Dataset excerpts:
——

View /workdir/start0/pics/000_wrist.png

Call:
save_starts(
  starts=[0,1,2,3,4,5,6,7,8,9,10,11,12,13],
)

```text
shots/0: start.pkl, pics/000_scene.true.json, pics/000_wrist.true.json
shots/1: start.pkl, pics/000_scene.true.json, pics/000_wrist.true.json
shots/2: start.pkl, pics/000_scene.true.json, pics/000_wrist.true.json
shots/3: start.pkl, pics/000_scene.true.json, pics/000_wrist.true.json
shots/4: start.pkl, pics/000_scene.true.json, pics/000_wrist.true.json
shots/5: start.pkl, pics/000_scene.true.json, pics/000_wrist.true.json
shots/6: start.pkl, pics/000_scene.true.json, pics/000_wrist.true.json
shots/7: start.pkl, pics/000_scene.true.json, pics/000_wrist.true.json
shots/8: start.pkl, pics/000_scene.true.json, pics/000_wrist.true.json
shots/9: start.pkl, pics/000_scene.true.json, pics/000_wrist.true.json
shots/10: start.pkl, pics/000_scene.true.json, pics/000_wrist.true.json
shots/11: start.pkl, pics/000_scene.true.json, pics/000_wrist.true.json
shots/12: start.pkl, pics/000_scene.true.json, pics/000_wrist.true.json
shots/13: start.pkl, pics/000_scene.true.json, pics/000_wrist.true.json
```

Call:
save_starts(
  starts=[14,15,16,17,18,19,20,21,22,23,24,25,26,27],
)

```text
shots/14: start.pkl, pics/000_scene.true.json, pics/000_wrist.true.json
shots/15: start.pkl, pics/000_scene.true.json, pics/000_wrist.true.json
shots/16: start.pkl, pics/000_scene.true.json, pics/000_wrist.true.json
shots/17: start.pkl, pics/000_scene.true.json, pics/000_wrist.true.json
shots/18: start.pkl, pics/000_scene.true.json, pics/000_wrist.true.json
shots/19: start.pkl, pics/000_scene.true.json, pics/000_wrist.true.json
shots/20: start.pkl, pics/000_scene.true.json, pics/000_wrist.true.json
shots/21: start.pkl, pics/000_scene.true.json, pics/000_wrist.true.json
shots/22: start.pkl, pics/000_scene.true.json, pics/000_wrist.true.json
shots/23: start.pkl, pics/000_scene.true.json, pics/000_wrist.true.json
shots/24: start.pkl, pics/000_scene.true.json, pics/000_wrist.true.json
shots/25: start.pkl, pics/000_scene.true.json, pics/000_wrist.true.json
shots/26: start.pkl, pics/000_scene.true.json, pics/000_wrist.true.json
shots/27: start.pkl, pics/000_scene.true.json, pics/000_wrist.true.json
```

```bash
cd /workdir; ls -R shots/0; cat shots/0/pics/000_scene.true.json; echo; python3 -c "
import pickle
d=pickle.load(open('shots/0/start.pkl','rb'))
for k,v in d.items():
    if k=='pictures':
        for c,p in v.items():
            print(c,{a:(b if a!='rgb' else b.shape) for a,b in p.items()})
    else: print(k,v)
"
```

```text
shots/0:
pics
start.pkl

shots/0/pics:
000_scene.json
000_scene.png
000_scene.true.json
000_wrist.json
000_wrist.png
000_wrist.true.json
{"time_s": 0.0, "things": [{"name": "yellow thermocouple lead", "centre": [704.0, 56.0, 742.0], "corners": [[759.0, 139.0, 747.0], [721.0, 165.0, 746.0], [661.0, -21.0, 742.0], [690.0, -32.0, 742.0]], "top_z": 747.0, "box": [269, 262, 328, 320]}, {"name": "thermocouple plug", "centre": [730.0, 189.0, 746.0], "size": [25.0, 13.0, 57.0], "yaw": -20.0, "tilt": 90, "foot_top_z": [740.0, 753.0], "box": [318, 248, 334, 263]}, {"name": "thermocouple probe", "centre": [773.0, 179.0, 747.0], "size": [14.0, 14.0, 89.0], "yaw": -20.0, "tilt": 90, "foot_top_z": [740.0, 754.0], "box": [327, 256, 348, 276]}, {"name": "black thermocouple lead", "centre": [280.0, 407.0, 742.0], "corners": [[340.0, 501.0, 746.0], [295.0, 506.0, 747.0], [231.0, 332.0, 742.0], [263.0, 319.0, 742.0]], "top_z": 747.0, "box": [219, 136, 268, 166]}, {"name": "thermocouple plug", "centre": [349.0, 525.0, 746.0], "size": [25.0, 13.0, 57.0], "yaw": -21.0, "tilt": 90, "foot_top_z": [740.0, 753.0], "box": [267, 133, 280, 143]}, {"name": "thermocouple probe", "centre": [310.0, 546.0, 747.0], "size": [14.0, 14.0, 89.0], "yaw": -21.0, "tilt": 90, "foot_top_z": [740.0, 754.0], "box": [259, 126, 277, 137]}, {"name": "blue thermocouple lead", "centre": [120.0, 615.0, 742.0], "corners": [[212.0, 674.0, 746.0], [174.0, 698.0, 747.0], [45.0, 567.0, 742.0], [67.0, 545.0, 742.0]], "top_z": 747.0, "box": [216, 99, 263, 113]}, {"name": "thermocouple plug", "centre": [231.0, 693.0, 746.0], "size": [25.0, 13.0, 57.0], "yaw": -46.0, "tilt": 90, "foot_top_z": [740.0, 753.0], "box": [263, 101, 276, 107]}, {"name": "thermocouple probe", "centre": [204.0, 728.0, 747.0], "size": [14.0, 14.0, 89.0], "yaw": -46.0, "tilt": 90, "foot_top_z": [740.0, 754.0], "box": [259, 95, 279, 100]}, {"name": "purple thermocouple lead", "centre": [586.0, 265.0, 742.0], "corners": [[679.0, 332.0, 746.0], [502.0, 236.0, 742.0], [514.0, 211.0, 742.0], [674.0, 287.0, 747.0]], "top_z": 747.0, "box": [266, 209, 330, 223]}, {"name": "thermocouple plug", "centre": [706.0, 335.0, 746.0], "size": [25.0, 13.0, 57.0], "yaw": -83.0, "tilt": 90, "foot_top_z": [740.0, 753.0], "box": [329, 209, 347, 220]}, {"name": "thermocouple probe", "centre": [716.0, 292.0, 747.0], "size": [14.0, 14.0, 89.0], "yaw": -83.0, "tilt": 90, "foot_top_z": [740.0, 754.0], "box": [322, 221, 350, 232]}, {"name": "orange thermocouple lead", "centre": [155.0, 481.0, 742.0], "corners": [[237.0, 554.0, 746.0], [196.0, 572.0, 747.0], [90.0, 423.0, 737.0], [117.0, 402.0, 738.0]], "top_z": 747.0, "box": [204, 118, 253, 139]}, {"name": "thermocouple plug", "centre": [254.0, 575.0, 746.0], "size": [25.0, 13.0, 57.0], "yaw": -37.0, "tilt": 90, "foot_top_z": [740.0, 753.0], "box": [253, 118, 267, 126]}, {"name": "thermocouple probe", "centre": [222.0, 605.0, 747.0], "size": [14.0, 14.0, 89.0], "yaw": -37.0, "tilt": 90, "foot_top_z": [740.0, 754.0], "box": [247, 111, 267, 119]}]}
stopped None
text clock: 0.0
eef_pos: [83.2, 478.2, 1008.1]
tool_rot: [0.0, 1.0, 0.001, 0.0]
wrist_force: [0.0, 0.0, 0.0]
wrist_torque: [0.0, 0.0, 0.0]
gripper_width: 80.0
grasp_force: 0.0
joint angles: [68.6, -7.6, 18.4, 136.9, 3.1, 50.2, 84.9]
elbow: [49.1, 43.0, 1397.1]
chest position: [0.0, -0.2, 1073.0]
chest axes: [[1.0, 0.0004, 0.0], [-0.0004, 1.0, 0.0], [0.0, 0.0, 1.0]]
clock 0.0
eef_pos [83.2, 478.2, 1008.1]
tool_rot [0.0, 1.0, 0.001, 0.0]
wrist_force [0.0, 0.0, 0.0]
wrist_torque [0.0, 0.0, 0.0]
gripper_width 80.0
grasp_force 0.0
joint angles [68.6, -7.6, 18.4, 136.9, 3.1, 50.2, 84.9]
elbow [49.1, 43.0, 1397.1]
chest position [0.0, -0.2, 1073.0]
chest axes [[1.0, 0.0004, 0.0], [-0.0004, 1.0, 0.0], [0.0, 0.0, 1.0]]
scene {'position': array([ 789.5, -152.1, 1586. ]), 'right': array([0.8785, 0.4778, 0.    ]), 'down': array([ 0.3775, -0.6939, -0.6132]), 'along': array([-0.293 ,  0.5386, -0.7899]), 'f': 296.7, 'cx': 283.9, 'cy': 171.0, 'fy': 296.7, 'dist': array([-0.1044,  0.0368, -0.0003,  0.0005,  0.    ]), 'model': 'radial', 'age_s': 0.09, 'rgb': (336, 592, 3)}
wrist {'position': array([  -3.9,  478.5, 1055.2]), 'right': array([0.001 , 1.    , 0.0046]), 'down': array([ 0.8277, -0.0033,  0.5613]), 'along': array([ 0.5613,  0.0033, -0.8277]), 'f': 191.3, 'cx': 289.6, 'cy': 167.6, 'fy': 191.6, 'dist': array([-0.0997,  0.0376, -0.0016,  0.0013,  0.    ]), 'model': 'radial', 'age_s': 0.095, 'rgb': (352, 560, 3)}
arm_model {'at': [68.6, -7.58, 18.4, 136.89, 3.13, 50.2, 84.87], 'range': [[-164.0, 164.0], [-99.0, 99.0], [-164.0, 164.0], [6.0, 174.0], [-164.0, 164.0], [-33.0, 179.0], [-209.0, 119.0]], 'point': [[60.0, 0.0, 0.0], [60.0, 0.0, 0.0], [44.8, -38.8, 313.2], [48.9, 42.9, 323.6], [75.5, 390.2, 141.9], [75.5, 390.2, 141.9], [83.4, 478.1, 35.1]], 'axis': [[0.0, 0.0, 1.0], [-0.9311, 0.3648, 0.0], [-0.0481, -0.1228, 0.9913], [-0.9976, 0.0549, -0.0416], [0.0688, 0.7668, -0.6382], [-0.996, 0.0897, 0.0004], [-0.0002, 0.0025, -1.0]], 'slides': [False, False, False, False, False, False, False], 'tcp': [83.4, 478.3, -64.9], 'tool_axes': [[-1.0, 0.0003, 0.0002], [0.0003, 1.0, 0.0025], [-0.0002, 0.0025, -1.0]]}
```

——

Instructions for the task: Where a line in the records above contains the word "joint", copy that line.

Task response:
joint angles: [68.6, -7.6, 18.4, 136.9, 3.1, 50.2, 84.9]
joint angles [68.6, -7.6, 18.4, 136.9, 3.1, 50.2, 84.9]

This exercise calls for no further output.